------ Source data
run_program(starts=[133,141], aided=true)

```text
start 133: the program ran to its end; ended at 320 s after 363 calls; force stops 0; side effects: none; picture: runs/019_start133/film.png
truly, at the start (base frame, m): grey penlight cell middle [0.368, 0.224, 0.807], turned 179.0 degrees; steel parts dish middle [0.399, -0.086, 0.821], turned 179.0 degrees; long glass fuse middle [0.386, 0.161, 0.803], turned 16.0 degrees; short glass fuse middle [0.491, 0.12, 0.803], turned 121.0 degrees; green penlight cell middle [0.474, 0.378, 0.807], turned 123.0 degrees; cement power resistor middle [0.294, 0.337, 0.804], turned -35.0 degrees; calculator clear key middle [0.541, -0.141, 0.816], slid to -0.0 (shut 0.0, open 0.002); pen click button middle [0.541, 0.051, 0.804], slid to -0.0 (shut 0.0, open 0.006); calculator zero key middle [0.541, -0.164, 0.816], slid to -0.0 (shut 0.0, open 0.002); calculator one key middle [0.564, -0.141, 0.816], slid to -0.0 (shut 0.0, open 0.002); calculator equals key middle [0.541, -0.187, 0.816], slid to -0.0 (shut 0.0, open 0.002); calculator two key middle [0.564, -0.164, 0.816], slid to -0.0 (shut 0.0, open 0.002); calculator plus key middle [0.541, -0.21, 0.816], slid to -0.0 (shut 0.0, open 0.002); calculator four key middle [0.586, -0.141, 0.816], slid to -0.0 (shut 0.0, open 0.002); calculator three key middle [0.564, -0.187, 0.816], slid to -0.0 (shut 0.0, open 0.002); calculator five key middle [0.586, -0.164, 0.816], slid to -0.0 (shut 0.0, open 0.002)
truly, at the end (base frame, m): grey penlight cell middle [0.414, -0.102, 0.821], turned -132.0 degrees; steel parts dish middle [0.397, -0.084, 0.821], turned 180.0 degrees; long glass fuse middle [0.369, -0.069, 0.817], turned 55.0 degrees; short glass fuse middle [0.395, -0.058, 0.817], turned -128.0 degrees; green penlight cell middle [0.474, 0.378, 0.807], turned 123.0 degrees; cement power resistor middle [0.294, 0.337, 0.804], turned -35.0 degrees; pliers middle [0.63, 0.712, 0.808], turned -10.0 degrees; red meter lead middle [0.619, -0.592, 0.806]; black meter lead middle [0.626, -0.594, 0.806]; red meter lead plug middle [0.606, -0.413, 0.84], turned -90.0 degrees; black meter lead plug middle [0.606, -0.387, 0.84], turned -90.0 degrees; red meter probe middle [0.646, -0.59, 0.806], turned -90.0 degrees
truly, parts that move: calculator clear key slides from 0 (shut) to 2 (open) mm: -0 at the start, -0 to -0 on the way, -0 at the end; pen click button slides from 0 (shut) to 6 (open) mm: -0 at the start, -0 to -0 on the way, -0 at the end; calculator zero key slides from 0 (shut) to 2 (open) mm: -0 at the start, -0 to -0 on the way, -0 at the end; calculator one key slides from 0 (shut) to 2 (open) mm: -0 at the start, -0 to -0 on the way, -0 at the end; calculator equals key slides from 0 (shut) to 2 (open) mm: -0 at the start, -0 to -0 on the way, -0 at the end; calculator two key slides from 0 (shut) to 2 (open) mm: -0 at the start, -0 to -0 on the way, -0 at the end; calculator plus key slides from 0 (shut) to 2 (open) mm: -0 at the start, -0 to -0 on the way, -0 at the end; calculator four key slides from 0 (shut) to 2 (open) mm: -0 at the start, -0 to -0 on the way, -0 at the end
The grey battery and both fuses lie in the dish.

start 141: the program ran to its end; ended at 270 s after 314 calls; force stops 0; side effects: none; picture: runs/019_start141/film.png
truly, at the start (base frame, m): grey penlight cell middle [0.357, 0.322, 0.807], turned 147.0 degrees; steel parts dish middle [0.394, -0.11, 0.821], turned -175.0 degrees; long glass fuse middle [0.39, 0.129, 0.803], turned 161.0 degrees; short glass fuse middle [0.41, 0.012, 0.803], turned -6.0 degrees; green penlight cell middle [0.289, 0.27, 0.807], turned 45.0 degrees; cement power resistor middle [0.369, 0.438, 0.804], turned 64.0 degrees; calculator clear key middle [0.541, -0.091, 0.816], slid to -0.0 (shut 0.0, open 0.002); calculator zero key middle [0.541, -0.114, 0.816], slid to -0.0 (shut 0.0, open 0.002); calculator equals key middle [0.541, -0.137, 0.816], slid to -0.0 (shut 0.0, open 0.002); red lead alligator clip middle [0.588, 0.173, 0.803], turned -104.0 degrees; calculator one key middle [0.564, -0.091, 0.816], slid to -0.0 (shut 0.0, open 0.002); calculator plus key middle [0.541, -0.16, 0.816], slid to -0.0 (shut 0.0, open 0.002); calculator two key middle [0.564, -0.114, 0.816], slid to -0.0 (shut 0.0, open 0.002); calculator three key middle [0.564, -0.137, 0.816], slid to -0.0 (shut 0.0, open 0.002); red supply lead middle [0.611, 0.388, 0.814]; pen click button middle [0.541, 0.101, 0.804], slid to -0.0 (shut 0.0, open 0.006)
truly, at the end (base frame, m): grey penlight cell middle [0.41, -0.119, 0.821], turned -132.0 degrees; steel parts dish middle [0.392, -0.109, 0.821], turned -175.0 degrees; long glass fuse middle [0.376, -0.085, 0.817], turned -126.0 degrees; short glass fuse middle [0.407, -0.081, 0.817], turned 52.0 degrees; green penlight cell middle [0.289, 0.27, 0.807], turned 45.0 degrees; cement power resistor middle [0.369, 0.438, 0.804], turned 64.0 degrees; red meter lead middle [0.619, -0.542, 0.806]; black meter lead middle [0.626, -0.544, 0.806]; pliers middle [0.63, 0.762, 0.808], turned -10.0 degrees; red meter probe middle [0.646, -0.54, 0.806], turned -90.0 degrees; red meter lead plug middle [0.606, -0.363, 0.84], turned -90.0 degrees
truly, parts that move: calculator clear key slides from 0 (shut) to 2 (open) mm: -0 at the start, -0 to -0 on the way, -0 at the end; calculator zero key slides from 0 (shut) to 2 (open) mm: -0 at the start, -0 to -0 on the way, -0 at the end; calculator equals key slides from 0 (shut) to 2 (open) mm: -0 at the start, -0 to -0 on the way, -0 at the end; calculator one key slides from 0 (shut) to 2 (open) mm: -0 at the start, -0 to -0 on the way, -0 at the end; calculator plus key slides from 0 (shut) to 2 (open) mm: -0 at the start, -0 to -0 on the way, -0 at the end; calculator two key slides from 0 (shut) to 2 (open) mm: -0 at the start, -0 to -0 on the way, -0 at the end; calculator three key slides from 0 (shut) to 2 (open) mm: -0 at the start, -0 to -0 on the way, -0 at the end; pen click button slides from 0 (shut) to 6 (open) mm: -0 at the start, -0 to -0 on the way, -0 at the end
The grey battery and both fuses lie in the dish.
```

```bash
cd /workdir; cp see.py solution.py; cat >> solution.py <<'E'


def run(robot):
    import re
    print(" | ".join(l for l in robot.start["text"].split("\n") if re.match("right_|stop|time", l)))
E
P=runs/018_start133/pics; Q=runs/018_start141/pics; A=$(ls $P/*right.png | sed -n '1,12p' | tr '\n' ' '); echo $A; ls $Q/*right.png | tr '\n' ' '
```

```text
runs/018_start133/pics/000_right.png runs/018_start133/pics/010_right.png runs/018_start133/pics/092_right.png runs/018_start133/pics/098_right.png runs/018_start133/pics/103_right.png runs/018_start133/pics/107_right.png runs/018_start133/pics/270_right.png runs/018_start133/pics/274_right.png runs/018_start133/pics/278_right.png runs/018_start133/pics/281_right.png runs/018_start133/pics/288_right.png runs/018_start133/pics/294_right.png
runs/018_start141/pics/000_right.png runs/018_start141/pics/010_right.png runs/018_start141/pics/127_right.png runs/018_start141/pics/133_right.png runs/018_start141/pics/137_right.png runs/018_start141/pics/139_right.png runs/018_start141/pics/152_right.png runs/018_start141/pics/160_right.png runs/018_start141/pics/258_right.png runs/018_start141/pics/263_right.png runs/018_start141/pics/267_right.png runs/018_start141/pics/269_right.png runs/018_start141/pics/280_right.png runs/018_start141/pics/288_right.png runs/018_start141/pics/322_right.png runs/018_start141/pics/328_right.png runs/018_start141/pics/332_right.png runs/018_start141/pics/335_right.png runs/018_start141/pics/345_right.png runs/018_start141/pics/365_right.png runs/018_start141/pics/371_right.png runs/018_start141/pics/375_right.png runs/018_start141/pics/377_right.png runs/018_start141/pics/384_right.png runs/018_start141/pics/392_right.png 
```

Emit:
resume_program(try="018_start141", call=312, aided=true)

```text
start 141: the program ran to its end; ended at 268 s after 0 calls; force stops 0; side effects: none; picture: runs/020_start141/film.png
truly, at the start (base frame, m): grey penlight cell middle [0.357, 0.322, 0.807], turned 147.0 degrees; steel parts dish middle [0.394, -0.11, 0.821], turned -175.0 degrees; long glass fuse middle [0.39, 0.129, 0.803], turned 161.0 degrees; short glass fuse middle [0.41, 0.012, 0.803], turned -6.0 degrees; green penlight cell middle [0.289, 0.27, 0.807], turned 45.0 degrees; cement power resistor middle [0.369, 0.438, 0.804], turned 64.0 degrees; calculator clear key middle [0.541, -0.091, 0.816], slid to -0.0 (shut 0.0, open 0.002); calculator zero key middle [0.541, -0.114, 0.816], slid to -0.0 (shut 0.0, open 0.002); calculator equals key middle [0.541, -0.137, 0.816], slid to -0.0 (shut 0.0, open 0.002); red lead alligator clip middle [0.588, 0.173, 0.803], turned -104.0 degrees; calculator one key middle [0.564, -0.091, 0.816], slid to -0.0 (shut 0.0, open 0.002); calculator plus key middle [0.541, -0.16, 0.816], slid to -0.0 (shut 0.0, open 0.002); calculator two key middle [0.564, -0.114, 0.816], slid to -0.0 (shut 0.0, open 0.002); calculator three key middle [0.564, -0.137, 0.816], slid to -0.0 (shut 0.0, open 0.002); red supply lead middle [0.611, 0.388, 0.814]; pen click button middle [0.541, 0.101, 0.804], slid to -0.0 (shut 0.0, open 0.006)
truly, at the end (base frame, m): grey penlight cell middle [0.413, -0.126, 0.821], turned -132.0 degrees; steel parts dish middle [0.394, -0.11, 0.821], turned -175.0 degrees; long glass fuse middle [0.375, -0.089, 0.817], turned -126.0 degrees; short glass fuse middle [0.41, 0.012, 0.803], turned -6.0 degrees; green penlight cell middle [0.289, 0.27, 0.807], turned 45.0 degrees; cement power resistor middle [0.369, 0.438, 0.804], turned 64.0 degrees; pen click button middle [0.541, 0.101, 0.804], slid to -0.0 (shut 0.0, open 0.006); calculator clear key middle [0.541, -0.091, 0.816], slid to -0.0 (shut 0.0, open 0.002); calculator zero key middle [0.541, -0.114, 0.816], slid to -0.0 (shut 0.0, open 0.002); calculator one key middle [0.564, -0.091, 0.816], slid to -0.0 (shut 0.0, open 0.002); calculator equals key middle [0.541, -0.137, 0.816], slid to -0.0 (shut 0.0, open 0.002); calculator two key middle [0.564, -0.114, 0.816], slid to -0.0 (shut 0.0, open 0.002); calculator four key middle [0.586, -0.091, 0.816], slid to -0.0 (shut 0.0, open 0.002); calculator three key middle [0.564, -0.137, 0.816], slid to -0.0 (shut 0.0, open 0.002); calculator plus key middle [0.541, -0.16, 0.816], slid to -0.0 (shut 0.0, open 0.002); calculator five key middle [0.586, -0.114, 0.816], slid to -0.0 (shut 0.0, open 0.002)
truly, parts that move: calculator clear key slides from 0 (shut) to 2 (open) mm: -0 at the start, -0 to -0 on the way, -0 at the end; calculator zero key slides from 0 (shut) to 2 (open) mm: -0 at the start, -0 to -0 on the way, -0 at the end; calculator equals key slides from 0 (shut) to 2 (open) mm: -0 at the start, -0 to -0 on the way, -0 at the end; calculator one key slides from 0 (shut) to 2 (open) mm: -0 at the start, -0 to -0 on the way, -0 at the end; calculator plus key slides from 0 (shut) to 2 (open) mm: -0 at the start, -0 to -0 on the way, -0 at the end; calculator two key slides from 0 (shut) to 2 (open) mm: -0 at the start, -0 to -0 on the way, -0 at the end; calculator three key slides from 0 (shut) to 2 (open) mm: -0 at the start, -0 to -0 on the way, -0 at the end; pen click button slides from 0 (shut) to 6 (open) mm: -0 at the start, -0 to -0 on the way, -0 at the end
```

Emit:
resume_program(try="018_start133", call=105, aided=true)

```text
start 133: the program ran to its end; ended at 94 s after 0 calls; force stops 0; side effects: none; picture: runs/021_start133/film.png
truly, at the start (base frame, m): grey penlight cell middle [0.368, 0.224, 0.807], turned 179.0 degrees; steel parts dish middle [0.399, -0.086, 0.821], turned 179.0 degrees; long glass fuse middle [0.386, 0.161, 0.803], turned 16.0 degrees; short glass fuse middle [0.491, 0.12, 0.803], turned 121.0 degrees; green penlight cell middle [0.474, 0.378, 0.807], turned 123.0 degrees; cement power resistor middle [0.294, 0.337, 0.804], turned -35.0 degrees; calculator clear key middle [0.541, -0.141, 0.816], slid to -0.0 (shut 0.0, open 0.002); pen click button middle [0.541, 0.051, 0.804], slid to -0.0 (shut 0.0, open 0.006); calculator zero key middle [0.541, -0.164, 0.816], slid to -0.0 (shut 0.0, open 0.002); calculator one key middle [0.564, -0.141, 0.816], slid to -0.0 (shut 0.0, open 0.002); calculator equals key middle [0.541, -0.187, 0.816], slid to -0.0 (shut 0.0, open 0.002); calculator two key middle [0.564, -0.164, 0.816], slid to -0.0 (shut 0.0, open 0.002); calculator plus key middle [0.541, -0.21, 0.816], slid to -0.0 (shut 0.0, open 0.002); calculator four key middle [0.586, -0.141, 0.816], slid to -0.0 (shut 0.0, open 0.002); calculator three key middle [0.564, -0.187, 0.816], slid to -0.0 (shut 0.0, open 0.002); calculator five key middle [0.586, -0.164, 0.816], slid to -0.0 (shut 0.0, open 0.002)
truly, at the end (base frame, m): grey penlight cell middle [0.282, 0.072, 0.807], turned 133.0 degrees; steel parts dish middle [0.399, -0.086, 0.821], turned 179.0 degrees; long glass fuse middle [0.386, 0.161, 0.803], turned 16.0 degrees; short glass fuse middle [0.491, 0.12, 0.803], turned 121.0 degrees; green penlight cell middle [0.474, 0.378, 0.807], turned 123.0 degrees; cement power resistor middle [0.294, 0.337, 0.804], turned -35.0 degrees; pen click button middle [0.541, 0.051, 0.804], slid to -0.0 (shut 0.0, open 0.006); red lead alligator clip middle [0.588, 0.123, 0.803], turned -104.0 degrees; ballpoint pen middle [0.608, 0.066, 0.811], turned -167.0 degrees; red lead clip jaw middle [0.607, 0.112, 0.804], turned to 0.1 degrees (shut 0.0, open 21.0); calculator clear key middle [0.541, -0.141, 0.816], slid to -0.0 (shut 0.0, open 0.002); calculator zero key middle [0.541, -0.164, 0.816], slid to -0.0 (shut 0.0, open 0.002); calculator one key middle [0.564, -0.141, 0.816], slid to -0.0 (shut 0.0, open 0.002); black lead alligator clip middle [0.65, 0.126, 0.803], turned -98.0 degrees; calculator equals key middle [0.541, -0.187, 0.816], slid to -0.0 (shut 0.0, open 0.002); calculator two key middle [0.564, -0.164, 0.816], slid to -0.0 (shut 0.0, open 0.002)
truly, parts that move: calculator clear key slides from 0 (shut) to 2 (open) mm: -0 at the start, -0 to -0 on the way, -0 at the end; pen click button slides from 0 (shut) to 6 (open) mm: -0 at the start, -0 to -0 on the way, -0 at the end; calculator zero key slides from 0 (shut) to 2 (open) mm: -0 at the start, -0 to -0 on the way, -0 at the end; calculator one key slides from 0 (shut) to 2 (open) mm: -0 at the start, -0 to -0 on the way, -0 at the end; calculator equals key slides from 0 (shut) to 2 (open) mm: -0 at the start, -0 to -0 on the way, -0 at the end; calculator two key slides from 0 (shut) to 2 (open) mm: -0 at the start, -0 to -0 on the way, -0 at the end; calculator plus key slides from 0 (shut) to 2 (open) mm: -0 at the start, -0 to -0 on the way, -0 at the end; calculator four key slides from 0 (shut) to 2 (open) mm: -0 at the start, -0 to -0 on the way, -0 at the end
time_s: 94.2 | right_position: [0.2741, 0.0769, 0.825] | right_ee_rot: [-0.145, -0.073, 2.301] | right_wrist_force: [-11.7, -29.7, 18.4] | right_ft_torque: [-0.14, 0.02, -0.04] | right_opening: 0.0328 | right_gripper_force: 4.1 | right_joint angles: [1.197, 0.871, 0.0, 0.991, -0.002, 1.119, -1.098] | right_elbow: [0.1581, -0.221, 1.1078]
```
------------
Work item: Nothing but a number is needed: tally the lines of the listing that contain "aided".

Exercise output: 3